I would like to accelerate multiplication of matrices that are larger than can fit in VRAM, but can fit in normal RAM. I would like to eventually extend this to general tensor contractions as well, but for now I am sticking with matrix multiplications as a model problem.

Currently, I’ve implemented a tiled matrix multiplication using the high level CuArrays and some simple loops. It is nothing fancy, and relies on the tile size being an even divisor of the matrix size. I plan to wrap this function such that padding of an input matrix is performed automatically, but for now I would just like to focus on the simpler cases.

I am looking for suggestions on how to improve this code, or if I should start over with some kernel based approach. Also, is it possible to use multiple threads to initiate data transfers and tile multiplications so that I can more effectively saturate my GPU?

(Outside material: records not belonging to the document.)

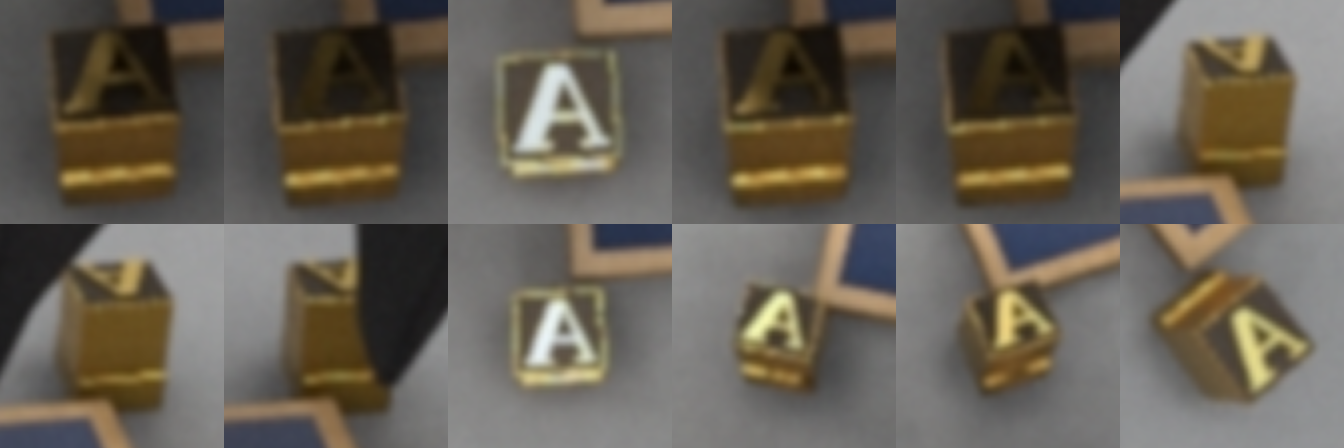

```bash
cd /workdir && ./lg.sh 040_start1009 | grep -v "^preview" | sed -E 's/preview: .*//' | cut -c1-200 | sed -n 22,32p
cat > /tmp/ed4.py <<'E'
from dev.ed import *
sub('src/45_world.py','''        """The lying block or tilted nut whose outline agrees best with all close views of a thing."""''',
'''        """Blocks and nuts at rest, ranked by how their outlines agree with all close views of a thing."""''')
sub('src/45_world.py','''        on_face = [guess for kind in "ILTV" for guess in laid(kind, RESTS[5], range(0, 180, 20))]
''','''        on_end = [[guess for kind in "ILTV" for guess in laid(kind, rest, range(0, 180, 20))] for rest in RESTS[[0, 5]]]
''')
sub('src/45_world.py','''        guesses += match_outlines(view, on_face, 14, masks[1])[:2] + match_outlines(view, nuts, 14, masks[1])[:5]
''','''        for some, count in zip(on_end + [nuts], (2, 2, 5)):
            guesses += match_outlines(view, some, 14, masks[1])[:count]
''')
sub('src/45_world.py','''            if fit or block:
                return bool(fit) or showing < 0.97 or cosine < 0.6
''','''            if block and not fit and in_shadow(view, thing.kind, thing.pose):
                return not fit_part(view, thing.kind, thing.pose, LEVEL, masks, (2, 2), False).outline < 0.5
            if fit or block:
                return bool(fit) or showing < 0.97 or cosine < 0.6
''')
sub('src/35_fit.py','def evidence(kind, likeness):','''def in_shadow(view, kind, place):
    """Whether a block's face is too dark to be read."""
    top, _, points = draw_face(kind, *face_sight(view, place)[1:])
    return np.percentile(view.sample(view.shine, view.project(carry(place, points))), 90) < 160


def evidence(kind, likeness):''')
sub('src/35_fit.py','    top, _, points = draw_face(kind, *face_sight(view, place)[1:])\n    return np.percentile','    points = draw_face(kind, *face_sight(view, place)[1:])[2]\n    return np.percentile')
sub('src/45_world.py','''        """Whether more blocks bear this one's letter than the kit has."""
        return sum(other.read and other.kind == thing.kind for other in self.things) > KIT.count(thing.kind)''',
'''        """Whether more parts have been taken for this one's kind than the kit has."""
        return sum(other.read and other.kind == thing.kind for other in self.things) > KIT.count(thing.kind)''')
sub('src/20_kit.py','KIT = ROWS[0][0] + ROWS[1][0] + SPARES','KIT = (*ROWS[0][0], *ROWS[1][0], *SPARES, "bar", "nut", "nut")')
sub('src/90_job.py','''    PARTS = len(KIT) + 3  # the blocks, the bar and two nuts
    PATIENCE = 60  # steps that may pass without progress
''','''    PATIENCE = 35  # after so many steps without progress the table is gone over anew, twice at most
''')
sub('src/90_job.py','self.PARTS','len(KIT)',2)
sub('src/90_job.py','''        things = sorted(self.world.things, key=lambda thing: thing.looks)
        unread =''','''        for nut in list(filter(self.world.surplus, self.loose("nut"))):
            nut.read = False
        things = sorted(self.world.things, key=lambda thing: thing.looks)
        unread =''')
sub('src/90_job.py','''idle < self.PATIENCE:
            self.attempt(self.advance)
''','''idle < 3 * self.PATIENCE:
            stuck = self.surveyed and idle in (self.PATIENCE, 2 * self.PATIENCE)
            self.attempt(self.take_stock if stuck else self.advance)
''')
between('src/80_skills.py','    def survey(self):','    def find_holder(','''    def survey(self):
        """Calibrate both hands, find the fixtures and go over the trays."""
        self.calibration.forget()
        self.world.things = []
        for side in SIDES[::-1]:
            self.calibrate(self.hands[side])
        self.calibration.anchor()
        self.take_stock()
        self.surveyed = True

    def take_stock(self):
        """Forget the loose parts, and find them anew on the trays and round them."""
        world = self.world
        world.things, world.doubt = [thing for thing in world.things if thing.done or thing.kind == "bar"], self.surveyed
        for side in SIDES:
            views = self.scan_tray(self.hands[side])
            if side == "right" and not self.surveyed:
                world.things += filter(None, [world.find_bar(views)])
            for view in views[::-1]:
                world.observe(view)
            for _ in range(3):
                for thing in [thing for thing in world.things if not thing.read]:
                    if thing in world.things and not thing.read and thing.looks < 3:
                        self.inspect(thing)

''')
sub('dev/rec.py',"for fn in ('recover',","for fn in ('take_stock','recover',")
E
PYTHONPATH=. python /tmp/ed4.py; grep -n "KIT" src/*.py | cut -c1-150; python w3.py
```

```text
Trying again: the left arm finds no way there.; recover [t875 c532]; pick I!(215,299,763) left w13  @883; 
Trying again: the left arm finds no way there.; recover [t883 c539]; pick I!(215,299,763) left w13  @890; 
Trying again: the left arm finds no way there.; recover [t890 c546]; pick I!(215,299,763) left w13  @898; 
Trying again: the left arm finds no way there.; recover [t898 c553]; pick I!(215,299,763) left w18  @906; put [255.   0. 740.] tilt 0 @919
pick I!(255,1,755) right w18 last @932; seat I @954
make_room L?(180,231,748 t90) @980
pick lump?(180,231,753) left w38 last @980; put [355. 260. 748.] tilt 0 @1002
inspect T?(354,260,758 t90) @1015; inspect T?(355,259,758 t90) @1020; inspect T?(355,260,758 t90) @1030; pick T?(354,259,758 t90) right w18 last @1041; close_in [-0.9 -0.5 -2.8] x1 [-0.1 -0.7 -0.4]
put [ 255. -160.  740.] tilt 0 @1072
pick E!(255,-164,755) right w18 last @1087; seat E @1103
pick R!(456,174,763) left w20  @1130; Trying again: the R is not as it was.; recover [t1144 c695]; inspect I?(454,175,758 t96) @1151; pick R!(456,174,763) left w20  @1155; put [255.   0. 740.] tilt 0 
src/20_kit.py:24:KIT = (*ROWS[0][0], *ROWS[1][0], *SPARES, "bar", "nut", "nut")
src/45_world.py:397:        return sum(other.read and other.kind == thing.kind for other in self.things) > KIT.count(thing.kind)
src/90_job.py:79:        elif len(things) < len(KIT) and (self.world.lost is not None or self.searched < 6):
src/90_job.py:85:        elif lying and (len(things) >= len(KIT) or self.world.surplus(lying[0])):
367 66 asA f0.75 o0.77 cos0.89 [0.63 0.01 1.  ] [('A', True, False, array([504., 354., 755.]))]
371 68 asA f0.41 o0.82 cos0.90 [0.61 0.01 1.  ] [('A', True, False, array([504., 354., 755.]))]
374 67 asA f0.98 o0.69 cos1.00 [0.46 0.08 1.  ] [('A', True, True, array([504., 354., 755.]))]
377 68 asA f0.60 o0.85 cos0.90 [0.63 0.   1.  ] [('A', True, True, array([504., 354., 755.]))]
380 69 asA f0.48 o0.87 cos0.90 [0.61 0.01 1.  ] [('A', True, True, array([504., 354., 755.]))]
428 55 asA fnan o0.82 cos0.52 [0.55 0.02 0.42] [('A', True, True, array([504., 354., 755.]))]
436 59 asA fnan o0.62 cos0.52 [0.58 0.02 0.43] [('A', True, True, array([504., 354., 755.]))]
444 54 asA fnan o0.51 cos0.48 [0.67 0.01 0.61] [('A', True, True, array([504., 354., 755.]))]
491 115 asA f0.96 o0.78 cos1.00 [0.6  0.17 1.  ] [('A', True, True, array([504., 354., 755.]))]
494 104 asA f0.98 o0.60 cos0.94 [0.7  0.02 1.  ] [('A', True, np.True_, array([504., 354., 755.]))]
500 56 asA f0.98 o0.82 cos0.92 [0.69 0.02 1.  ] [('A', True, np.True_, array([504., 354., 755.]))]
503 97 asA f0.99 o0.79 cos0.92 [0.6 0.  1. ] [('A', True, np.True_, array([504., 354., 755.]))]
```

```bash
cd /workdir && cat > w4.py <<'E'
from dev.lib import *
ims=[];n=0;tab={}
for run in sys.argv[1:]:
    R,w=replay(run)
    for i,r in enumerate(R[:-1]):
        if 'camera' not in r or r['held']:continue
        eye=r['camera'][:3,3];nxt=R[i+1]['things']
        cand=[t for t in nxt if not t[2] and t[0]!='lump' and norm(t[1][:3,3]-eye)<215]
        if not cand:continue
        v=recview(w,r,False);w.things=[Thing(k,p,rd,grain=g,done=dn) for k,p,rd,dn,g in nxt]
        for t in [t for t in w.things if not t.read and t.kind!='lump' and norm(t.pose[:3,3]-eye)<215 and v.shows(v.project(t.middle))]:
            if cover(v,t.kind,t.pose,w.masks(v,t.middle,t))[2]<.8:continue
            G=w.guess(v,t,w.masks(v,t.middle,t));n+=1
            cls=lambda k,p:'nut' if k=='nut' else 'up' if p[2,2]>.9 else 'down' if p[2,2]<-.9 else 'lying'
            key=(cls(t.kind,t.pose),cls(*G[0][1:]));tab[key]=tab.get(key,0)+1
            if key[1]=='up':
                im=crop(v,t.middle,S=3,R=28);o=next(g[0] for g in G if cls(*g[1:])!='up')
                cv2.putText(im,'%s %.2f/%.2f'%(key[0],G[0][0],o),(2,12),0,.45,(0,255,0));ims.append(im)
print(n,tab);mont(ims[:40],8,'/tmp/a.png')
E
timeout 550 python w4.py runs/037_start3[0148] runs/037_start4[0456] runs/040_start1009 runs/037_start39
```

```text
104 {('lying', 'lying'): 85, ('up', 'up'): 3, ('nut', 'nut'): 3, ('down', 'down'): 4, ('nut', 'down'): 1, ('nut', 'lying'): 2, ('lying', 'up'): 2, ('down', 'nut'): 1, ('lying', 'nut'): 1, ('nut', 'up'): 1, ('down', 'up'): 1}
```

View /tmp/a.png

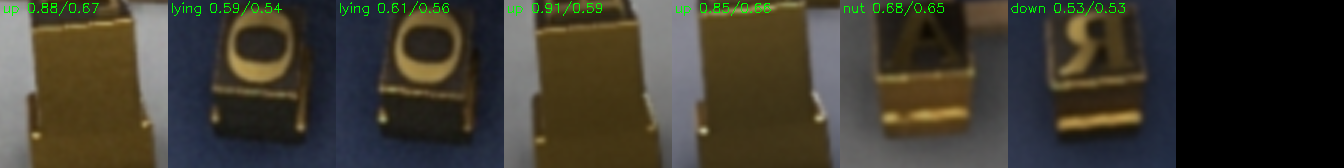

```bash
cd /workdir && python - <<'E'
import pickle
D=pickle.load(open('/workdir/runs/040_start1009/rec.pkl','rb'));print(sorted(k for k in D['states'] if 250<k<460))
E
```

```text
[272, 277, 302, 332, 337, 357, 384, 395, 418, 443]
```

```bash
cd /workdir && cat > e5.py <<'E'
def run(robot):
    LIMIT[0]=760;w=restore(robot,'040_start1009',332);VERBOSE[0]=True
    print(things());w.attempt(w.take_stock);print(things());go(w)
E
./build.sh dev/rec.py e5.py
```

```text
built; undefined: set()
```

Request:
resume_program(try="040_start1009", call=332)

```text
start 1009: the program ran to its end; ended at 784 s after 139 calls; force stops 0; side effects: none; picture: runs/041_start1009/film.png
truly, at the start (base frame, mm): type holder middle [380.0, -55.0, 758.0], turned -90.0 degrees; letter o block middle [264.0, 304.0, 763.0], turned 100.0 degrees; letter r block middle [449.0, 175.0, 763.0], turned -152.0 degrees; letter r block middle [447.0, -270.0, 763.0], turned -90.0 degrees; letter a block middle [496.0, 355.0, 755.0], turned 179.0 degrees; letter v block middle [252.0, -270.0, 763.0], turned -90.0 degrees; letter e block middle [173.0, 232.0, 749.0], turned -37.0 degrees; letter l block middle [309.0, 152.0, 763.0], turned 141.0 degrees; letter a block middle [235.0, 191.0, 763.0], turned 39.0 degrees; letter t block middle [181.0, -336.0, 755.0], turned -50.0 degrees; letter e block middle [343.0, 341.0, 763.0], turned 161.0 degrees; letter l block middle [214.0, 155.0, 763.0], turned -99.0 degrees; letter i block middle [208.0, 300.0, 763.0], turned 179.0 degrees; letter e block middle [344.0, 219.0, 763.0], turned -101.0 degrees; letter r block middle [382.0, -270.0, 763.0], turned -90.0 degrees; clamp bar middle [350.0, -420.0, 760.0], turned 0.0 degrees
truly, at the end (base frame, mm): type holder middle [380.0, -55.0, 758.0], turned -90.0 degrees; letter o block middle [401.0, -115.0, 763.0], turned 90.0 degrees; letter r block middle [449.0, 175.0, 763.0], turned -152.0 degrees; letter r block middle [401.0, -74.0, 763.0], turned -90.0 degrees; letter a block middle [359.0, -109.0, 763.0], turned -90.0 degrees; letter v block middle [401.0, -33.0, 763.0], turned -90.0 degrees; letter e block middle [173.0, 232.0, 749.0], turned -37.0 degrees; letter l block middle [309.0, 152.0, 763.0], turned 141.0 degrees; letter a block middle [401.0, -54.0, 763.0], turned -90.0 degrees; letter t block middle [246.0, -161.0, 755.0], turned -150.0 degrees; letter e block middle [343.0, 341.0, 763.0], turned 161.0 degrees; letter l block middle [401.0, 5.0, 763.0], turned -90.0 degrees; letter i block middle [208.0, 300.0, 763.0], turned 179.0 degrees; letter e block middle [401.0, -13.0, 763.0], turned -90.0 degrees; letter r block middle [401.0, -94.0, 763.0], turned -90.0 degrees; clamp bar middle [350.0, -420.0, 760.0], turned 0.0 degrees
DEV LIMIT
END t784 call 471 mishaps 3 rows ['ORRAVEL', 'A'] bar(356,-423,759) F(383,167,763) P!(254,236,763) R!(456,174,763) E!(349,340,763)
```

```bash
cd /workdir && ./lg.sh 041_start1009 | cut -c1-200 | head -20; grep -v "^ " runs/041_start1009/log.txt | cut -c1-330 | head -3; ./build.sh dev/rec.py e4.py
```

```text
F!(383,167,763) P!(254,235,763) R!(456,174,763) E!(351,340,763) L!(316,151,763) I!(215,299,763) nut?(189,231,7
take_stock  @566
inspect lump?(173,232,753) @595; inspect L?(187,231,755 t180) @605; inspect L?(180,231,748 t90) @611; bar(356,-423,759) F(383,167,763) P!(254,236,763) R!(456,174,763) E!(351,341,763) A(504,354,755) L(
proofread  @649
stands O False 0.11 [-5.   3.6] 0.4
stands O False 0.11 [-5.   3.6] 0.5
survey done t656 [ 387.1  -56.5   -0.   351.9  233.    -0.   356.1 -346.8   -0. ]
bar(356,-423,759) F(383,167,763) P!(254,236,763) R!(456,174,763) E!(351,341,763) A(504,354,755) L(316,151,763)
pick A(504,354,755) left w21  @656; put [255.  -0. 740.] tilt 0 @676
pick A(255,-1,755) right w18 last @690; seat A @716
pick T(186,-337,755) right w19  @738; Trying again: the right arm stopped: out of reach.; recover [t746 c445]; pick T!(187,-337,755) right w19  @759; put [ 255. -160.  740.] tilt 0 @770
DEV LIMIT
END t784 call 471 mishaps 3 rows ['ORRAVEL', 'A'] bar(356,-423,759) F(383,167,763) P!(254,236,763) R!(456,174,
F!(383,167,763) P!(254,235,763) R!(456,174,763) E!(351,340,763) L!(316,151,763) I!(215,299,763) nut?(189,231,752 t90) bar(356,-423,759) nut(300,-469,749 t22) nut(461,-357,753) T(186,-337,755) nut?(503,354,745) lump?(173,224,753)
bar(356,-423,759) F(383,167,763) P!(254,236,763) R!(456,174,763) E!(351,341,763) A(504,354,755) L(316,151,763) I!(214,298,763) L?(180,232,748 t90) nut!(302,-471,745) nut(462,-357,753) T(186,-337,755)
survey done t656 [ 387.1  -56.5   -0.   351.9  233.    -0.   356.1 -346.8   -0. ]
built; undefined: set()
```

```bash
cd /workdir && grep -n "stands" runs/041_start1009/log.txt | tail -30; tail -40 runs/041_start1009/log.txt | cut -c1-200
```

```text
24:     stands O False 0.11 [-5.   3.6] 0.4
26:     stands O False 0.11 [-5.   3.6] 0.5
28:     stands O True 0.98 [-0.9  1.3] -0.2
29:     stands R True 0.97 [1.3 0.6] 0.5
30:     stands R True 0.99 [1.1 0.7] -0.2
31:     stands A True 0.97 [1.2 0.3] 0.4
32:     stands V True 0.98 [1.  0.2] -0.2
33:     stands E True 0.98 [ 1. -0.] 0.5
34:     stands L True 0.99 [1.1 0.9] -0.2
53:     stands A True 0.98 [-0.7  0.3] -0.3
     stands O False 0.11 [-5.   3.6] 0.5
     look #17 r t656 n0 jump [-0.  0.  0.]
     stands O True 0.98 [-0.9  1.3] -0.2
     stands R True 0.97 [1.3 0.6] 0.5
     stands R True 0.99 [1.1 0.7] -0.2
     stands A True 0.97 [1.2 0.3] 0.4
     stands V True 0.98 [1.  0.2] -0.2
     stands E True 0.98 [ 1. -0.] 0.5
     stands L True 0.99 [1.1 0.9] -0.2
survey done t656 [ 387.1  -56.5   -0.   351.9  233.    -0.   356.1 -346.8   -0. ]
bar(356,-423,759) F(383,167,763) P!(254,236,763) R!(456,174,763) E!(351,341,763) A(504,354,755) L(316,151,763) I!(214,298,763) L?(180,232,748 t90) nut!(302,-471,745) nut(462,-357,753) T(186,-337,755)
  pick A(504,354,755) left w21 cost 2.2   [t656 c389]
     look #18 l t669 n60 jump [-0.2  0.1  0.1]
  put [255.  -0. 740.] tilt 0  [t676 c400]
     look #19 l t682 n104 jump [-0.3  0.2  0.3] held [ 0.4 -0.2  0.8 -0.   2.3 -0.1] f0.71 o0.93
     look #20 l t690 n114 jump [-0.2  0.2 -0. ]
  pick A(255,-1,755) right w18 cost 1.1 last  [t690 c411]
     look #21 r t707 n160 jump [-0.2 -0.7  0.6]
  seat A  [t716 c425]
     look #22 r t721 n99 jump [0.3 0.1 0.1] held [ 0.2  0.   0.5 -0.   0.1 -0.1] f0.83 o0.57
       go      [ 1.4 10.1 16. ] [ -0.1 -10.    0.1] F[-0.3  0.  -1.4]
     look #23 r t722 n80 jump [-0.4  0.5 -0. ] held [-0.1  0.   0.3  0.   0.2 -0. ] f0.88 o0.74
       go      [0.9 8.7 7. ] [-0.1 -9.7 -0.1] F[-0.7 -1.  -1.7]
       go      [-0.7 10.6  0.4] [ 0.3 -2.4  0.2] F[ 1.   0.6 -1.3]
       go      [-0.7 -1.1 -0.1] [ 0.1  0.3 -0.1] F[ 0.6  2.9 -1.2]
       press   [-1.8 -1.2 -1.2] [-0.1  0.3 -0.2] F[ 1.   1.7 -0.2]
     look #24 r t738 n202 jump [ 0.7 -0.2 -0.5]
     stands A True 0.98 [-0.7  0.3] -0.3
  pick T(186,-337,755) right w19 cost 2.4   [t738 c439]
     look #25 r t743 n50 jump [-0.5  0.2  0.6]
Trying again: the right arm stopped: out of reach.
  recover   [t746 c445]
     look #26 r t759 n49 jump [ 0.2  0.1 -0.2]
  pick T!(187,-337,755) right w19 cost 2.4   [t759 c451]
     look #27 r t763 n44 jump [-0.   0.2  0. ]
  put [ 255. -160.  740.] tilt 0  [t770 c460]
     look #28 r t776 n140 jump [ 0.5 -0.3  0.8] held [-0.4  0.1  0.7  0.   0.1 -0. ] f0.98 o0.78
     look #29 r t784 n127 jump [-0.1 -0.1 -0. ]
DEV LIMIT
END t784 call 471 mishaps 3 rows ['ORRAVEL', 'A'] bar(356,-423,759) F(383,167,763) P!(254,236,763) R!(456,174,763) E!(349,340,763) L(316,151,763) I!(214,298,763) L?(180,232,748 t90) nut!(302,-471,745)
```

using CuArrays, CUDAdrv, LinearAlgebra
function GSGEMM!(C,A,B,blocksize=1024)
    C .= zero(Float32)
    m = size(A,1)
    k = size(A,2)
    n = size(B,2)
    device = CuDevice(0)
    mem = CUDAdrv.totalmem(device)
    minMem = 3*blocksize*blocksize*4
    temp = CuArrays.zeros(blocksize,blocksize)
    @inbounds @fastmath for K=1:blocksize:k
        for i=1:blocksize:m
            if CUDAdrv.available_memory() < minMem
                GC.gc()
            end
            @views _A = CuArray(A[i:i+blocksize-1,K:K+blocksize-1])
            for j=1:blocksize:n
                @views _B = CuArray(B[K:K+blocksize-1,j:j+blocksize-1])
                mul!(temp,_A,_B)
                C[i:i+blocksize-1,j:j+blocksize-1] .+= Array(temp)
            end
        end
    end
end

@kslimes has some experience with this.

For anyone coming across this thread, I’ve improved the code somewhat with the following modifications. 9s -> 6s on my machine GPU, vs 26s CPU mul!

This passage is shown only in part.